Fue así como César Vallejo, desde sus pagos de Santiago de Chuco pasó a Trujillo a convertirse en uno de los principales animadores de la bohemia trujillana junto con Alcides Spelucín, Antenor Orrego, Víctor Raúl Haya de la Torre, José Eulogio Garrido. Macedonio de la Torre y otros jóvenes filibusteros más, que se alzaron contra la modorra, el conformismo y la explotación. Trujillo era una ciudad de raigambre colonial, enclavada en el valle de Chicama donde la producción de caña de azúcar para el exterior empujaba a sangre y fuego el desarrollo del capitalismo en el campo, concentrando la propiedad de la tierra y de las aguas en pocas manos, sobre todo extranjeras, enganchando trabajadores en las serranías cajamarquinas y liberteñas para hundirlos en la esclavitud asalariada, mientras en otros sectores sociales sembraba la pobreza y el desasosiego.

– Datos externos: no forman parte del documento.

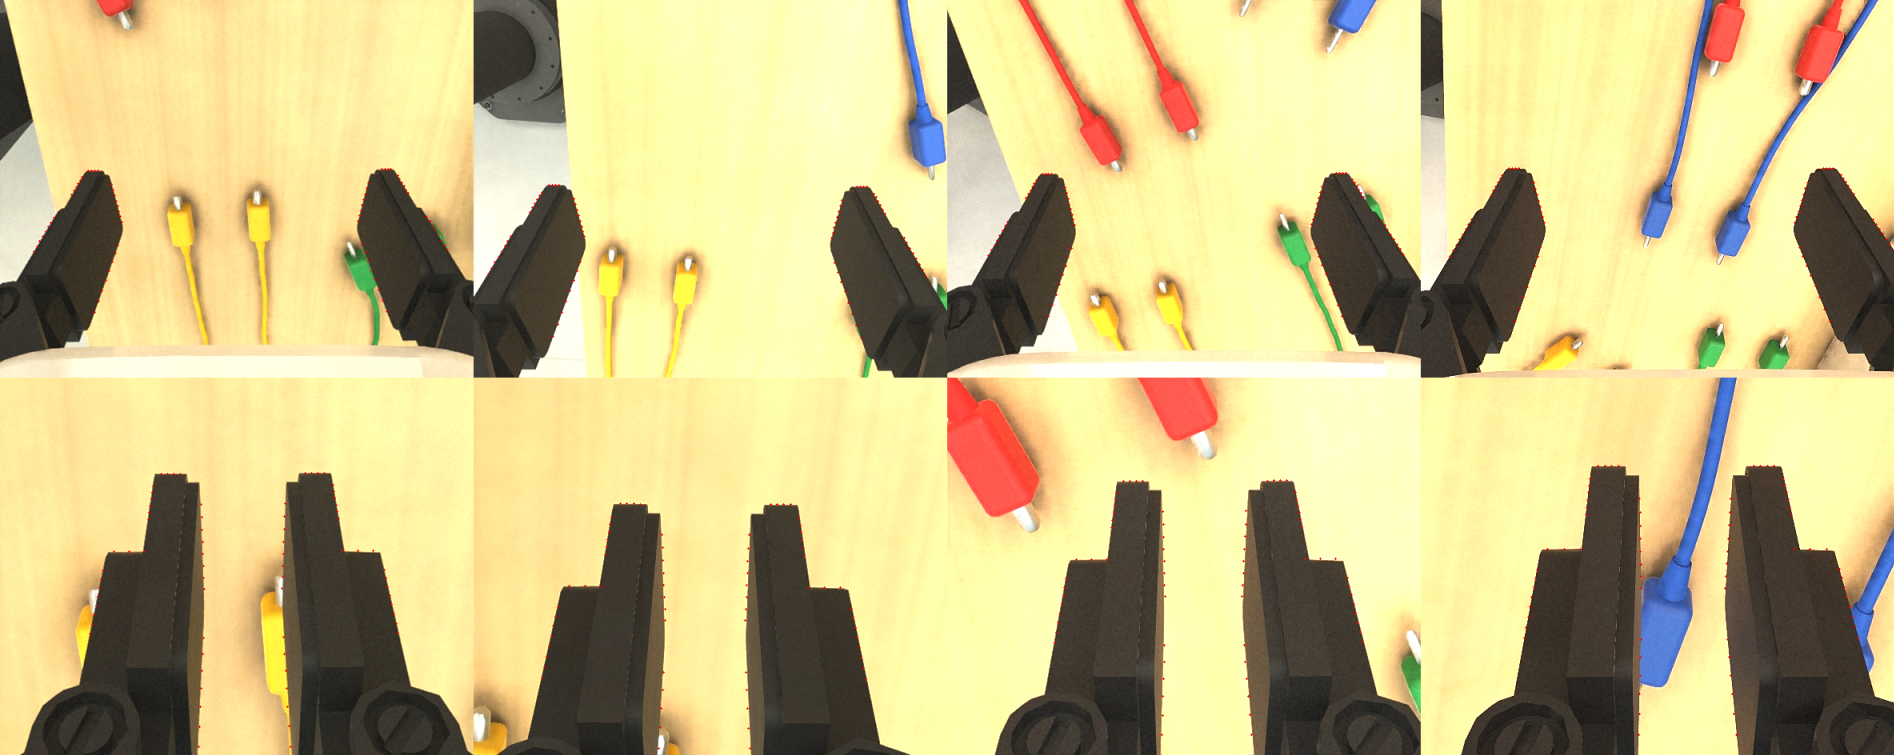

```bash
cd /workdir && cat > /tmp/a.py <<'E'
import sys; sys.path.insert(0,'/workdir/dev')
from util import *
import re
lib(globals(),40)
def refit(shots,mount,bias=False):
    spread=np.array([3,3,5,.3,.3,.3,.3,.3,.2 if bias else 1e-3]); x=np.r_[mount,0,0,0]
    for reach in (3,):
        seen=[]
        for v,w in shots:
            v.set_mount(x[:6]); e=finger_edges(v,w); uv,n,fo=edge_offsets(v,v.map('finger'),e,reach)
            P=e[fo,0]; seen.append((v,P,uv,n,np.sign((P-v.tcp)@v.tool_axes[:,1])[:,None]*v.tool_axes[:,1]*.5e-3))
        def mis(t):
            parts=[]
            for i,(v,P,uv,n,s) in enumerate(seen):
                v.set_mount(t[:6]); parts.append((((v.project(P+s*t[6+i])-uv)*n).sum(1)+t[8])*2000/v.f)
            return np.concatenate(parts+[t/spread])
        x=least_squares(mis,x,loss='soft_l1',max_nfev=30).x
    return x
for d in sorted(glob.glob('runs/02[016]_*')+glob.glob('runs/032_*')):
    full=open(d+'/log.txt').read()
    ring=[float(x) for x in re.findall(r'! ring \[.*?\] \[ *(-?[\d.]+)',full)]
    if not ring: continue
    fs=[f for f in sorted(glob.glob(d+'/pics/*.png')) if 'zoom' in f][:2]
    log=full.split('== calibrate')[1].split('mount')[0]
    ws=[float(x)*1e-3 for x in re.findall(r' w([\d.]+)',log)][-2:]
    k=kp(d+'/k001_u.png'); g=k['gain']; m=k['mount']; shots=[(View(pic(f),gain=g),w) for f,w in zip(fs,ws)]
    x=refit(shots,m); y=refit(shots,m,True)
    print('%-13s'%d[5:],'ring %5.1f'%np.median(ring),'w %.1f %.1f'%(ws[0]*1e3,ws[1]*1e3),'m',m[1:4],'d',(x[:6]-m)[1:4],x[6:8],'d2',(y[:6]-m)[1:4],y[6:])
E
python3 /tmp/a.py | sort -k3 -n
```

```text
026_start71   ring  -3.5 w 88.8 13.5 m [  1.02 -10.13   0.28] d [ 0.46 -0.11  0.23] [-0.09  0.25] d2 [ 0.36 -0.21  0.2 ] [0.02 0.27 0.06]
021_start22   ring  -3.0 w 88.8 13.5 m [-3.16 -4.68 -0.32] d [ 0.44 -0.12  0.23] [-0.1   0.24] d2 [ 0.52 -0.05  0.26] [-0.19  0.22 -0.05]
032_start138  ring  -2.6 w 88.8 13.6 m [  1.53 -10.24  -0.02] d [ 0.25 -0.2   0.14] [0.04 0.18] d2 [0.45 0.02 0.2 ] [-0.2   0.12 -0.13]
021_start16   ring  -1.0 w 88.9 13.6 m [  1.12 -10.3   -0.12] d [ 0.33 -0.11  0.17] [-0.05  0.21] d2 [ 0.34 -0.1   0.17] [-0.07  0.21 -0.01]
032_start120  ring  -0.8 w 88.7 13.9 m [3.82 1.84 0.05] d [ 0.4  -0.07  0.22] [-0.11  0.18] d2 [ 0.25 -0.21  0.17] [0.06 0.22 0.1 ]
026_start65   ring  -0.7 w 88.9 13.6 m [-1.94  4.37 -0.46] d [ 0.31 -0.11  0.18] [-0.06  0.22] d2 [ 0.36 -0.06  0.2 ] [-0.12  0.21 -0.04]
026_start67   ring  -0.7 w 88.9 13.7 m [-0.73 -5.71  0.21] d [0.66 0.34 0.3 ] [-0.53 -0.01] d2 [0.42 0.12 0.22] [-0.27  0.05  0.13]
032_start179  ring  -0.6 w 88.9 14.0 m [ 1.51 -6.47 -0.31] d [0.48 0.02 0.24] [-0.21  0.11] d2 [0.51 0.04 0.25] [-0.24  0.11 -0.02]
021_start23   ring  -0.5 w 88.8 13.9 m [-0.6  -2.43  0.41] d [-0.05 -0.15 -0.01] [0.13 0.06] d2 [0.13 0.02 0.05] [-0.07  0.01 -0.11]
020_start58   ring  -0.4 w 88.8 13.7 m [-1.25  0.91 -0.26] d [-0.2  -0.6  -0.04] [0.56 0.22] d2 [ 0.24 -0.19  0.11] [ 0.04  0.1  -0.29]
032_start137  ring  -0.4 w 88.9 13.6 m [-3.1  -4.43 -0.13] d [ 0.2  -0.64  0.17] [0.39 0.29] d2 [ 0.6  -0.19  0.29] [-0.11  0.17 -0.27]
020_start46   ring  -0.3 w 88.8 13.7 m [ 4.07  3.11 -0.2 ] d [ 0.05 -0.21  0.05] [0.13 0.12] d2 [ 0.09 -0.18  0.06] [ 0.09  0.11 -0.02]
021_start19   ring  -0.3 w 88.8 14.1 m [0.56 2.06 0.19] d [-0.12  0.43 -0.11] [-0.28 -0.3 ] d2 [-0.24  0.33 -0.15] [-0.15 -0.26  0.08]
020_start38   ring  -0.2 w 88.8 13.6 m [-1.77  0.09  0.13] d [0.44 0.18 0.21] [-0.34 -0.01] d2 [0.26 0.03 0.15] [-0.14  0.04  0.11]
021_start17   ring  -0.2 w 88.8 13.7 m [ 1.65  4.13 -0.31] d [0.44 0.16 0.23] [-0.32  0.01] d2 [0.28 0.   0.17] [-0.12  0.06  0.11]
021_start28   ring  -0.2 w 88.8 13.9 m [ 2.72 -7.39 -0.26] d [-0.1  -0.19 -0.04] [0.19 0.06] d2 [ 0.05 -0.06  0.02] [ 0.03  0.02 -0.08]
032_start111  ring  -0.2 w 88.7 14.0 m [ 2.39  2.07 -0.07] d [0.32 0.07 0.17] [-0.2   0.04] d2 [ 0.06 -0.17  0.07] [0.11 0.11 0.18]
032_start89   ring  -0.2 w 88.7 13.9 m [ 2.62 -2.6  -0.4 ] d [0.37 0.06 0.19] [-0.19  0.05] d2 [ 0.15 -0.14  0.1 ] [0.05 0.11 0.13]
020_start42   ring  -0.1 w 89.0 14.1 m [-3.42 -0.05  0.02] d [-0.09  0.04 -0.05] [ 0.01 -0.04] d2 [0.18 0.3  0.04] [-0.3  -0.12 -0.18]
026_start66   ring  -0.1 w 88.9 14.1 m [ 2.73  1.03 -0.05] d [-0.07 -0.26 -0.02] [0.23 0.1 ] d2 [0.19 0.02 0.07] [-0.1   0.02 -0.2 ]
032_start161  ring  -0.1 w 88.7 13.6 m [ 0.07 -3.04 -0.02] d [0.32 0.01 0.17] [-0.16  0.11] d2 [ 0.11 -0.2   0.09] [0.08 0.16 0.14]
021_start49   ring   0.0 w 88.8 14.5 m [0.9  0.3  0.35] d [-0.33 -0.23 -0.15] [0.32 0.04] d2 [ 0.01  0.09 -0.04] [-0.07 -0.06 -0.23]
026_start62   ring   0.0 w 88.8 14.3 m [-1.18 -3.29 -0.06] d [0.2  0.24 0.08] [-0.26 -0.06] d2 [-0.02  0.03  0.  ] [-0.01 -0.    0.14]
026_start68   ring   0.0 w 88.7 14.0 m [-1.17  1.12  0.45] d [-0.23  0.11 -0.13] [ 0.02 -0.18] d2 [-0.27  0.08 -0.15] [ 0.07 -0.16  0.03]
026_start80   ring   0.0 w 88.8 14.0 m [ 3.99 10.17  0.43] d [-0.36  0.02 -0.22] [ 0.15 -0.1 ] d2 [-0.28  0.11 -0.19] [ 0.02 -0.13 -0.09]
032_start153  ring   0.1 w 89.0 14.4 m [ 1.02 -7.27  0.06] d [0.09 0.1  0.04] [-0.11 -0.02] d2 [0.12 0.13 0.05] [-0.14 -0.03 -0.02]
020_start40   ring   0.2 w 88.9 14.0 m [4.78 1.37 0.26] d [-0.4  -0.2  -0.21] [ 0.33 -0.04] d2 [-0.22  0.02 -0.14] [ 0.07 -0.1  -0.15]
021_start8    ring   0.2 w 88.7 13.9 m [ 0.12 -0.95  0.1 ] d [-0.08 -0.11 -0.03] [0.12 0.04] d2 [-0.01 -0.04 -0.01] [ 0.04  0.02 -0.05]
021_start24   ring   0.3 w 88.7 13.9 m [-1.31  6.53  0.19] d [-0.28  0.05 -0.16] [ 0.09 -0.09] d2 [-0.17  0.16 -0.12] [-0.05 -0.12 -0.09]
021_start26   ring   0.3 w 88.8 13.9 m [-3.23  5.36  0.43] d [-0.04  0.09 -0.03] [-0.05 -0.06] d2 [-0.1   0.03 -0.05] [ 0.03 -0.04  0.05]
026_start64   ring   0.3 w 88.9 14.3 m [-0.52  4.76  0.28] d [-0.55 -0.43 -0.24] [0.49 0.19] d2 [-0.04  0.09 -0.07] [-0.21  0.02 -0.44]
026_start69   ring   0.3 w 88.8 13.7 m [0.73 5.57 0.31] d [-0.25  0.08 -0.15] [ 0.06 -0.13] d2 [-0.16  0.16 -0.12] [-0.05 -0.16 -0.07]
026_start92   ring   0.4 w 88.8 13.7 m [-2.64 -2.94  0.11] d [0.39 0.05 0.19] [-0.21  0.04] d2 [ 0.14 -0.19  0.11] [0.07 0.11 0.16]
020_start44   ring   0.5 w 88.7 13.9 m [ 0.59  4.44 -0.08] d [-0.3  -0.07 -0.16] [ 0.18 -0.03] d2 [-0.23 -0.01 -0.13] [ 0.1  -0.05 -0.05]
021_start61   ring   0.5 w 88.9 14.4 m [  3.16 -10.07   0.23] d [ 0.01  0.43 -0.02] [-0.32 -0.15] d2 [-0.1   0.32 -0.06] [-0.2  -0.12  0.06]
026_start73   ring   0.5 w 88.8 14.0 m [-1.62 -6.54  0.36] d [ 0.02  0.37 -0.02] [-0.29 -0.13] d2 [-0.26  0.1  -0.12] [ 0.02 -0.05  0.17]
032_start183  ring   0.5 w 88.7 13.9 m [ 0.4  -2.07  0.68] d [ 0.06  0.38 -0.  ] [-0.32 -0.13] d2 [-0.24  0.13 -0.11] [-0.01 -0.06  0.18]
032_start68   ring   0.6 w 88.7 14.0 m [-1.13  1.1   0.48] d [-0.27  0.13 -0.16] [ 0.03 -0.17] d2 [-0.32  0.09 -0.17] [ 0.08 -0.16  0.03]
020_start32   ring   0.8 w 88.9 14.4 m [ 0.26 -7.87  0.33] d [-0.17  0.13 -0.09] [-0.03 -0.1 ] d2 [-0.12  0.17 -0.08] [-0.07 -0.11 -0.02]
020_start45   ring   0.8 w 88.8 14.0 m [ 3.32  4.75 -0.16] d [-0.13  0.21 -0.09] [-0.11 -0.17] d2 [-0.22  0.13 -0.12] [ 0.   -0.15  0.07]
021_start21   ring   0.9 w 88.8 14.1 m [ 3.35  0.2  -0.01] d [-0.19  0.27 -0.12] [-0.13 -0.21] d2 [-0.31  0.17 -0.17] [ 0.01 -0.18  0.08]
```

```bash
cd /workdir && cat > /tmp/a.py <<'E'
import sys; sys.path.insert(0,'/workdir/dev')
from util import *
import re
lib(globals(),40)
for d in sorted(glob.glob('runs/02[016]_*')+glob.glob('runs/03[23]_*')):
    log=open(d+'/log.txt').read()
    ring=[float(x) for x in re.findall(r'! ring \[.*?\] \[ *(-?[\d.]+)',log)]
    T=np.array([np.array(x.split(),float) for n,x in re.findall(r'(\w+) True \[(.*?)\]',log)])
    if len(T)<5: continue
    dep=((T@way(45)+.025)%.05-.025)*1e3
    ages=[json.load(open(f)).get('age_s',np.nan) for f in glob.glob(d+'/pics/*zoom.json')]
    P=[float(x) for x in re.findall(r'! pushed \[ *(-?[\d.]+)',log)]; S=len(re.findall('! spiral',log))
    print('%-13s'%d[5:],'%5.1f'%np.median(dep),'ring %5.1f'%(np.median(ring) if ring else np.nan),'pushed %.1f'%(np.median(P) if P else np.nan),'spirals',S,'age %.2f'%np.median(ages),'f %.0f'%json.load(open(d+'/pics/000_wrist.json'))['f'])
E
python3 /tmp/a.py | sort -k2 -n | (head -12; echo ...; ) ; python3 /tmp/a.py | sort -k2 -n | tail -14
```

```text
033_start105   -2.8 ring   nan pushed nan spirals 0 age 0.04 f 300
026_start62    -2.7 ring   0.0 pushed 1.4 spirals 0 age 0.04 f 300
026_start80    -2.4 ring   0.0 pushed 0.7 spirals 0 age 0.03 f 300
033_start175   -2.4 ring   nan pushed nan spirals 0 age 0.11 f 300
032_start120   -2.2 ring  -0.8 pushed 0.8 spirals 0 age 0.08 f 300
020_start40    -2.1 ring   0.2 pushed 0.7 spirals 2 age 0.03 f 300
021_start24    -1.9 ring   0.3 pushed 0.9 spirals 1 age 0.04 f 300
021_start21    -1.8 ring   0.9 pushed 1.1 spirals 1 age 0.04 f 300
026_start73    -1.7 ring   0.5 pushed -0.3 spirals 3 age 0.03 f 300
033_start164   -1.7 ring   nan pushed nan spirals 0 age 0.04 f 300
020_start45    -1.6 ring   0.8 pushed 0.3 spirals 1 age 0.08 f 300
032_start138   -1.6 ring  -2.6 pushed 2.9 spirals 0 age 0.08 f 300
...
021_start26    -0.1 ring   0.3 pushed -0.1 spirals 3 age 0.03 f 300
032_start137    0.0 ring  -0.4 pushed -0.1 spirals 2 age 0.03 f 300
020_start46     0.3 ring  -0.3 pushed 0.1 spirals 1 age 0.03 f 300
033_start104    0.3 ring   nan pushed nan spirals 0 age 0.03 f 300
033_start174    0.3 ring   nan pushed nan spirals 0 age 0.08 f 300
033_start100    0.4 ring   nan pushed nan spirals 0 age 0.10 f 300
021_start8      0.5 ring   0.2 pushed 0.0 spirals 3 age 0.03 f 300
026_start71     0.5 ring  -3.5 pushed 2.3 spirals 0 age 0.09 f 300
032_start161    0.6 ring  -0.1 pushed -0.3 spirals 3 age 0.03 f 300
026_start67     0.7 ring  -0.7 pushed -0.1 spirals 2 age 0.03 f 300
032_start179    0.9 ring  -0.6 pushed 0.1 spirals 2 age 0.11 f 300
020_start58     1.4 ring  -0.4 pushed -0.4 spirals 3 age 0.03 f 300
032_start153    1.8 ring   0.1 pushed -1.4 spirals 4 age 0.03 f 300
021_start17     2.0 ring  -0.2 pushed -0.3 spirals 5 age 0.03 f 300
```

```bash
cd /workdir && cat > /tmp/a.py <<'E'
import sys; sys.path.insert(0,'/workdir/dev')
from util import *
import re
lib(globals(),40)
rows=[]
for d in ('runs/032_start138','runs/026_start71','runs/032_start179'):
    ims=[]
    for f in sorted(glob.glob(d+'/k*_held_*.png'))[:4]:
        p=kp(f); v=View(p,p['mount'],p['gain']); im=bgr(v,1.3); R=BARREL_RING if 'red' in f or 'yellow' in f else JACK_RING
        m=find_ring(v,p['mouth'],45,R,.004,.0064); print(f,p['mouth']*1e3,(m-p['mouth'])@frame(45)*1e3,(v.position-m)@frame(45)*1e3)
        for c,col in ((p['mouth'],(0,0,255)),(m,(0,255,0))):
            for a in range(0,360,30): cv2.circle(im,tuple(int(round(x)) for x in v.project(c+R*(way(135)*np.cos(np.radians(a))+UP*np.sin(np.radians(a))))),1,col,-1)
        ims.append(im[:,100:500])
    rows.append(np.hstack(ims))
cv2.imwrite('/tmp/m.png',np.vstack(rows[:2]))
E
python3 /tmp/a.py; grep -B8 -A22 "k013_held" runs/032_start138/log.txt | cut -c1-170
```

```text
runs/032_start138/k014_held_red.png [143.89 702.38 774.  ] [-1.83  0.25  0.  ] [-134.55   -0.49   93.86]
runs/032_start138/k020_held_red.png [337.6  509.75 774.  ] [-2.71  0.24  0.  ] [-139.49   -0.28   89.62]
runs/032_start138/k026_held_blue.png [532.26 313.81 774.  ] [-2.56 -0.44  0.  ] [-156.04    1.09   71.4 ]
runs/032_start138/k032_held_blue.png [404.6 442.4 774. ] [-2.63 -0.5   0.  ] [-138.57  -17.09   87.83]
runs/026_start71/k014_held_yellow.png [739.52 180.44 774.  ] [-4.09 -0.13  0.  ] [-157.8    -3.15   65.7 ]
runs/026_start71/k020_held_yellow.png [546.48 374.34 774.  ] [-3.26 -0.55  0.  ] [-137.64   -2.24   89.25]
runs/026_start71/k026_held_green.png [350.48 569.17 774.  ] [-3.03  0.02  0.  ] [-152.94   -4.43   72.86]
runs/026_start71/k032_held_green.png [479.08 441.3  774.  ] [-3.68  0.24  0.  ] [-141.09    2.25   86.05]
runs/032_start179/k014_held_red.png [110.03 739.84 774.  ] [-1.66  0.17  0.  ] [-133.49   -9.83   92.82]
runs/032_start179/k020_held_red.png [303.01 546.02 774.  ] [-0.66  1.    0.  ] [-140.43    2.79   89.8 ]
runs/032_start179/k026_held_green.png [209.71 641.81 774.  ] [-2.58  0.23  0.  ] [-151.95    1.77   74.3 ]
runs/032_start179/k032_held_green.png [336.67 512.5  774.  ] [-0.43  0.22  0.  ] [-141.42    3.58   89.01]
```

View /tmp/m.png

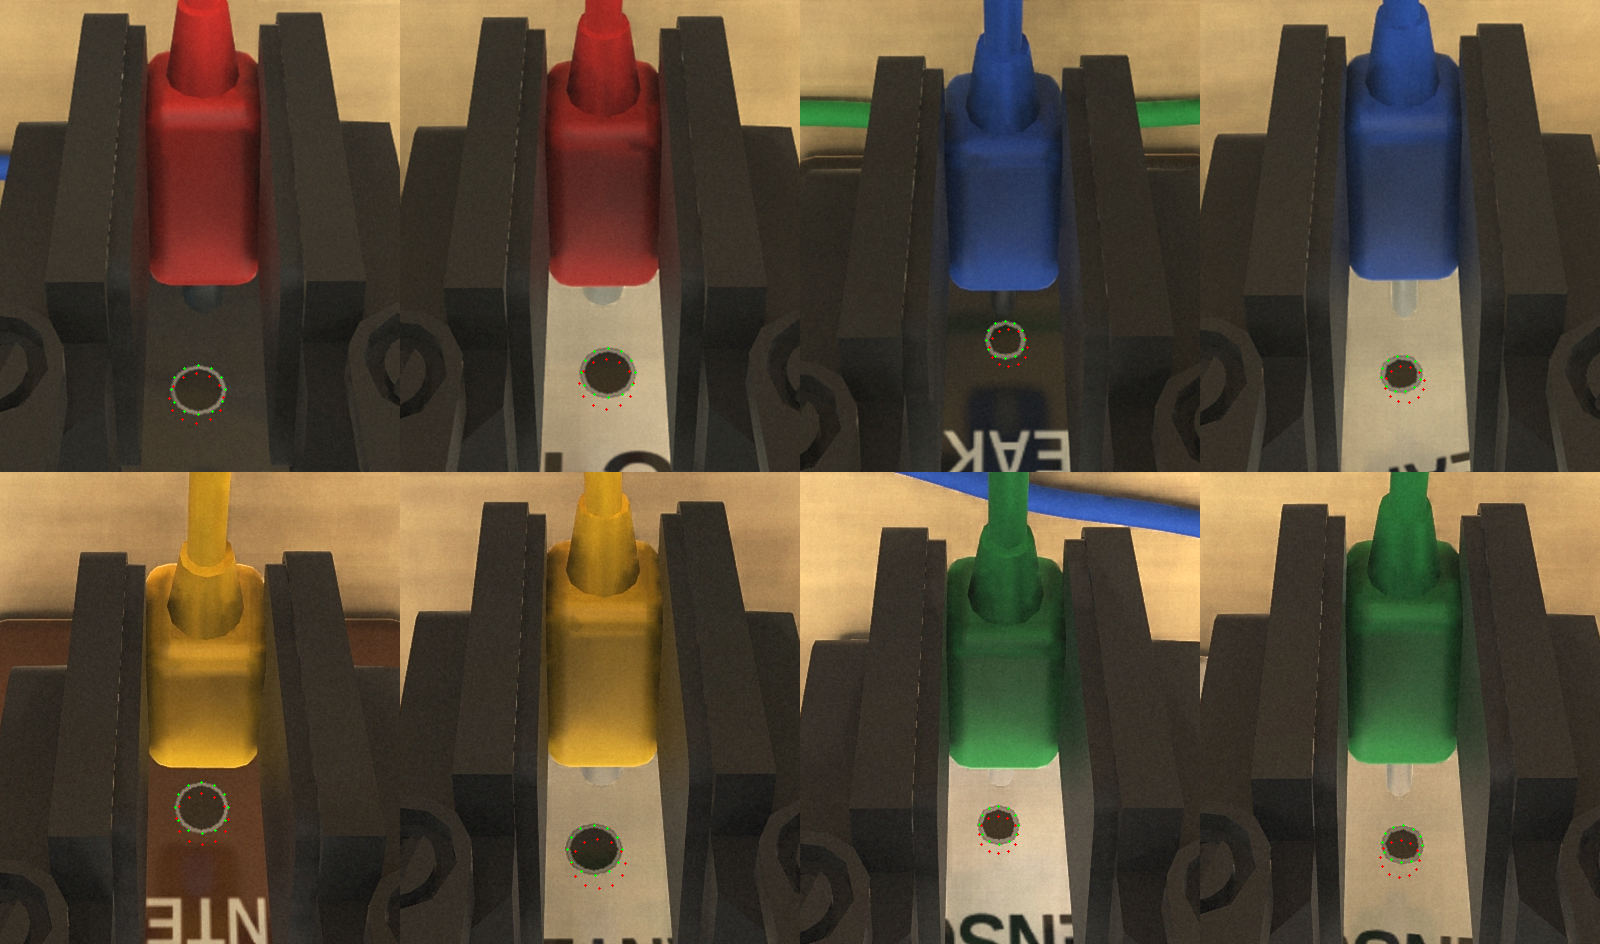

Como suele ocurrir en el éxtasis de la bohemia, cuando se congela el tiempo porque sencillamente no interesa, esos jóvenes rebeldes empezaban sus reuniones en horas de la tarde y terminaban al amanecer del día siguiente; y en su práctica libertaria, de propaganda y ataque, no dejaban piedra sobre piedra. Antenor Orrego, uno de los más caracterizados exponentes de esa pléyade, escribió al respecto: «…no podíamos ser conformistas porque hubiera sido la negación de nosotros mismos. Tuvimos que chocar con todo y con todos. Las instituciones, los poderes públicos, las convenciones sociales, la universidad, la plutocracia explotadora e insolente, las mentiras consagradas, las rutinas de clase, la falta de honestidad y de honradez, el servilismo rebajado, la expoliación del trabajador, el burocratismo, la política profesional, la ignorancia presuntuosa, etc., etc., hubieron de sufrir en carne viva nuestros ataques»4
En ese ambiente de febril actividad y de aprendizaje mutuo, cada uno de esos jóvenes fue ganando estatura intelectual de acuerdo a sus respectivas vocaciones —sea en el periodismo, la filosofía, la poesía, o la política—, cimentando amistades y afinidades inquebrantables. Vallejo, por ejemplo, va perfilando la singularidad de su poesía interactuando con sus compañeros de bohemia y lucha con quienes comparte sus creaciones y a quienes deberá un inconmensurable apoyo en la difusión de su poesía y en la defensa cerrada del perfil particular que va alcanzando la misma, que lo iba colocando en las antípodas de los seguidores de las reglas y estilos consagrados que no callaron su disconformidad- en Lima y Trujillo- con quien comenzaba a revolucionar la poesía universal. Por esto, no es obra de la casualidad que Orrego, su compañero de armas y municiones, prologue la primera edición de Trilce en 1922, o que Alcides Spelucín le dedique un poema en el que le dice: «¡Empápate en la lumbre de lo desconocido,/y así, goteando estrellas del húmedo vestido,/irás dejando un rastro de luminosidad!»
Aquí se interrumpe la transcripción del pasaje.